I am just wondering whether it would look a bit over-keen if I call him – we’ve been texting all day but haven’t spoken since last night – when my phone vibrates. It’s him! Joy soars through me. I change my mind about walking and sit down on the bus stop’s hard slatted bench. Although I wouldn’t have cared if it had been wreathed in barbed wire; I feel so euphoric that I don’t think I’d have noticed.
‘Hello!’
‘Hello, gorgeous. How’s your day been? I’ve been thinking about you constantly.’
‘Really? Me too – about you, I mean. My day’s been pretty long. Parents’ evening. I couldn’t concentrate at all! I just kept thinking about how brilliant last night was.’
He laughs, and it does something funny to the pit of my stomach. ‘I wanted to ask you something. What are you doing this weekend?’
‘Going on a date with you, hopefully,’ I simper.

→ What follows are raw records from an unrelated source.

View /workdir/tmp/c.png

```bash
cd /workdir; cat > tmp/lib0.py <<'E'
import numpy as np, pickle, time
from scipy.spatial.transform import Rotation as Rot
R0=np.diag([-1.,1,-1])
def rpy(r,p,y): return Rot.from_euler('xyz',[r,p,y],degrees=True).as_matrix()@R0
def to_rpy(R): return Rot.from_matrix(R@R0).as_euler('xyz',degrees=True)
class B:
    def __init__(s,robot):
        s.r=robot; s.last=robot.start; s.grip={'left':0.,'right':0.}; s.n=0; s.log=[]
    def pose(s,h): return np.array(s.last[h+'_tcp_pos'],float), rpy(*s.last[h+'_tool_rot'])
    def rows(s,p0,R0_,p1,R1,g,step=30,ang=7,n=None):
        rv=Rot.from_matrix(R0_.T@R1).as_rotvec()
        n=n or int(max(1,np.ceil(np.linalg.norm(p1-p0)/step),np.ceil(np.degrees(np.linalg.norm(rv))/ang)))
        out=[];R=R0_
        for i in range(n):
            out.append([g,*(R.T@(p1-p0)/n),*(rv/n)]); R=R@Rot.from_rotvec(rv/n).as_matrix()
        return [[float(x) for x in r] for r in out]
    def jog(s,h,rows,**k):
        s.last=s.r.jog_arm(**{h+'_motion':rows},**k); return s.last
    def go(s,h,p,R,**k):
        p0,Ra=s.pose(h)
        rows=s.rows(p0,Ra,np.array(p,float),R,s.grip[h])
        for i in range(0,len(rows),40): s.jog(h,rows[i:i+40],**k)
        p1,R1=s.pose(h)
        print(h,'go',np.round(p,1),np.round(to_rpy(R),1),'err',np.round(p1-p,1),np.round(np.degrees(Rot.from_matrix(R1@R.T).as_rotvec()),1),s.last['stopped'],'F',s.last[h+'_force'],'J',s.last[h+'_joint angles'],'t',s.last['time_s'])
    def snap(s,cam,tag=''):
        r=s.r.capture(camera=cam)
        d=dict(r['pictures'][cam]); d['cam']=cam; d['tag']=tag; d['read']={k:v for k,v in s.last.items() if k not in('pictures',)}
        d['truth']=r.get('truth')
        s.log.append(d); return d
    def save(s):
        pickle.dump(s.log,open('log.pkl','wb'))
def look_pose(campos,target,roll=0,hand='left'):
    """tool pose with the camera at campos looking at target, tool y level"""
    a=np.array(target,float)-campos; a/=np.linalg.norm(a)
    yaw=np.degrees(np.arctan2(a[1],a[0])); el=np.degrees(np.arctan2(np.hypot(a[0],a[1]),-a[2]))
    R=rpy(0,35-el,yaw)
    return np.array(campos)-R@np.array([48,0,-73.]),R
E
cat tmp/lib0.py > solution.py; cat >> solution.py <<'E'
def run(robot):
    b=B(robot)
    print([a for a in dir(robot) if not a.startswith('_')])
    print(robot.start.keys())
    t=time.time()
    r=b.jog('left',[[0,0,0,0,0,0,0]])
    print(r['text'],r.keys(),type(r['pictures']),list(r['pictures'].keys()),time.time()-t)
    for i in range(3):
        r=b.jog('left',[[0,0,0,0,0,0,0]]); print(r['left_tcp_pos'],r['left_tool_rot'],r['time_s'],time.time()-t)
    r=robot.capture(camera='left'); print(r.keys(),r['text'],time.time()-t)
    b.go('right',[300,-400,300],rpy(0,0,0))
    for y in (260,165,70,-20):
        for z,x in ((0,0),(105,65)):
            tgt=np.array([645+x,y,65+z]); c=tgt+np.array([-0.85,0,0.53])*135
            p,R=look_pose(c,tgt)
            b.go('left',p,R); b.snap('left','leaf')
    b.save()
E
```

‘Correct! And not just any date, but …’ He pauses.
‘What?’
‘Well. I hope you don’t think I’m being too forward, since we’ve only just met and all, but last night was so mind-blowing, just talking for as long as we did, and I feel like you’ve put some kind of spell on me, honestly, I do …’
I laugh delightedly. So this is what love feels like! It’s ace.
‘Spit it out,’ I tease.
I hear him take a deep breath, as if gathering up courage. ‘I wondered if – and please say no if you don’t think it’s appropriate – you might be up for a long weekend away? Surprise European destination. Two rooms, of course – although, ahem, you’d be welcome to visit me whenever you wished; then we’d really have time to get to know one another.’
I’m so thrilled that I’m momentarily speechless, and he mistakes my silence for concern.
‘Oh, sorry, Becky, am I moving too fast? It’s fine, really – we could just go out to dinner again instead. I swear I wouldn’t normally suggest something so full-on so quickly, but I really think we’ve got something special here, don’t you?’
‘Yes, I do,’ I whisper.
I do.
In my head, I’m standing at an altar in a Vera Wang gown, saying those same words to him. ‘And I’d love to go away with you, honestly. I was just a bit overwhelmed. We break up on Wednesday so that would be perfect timing. God knows, I could do with a little holiday!’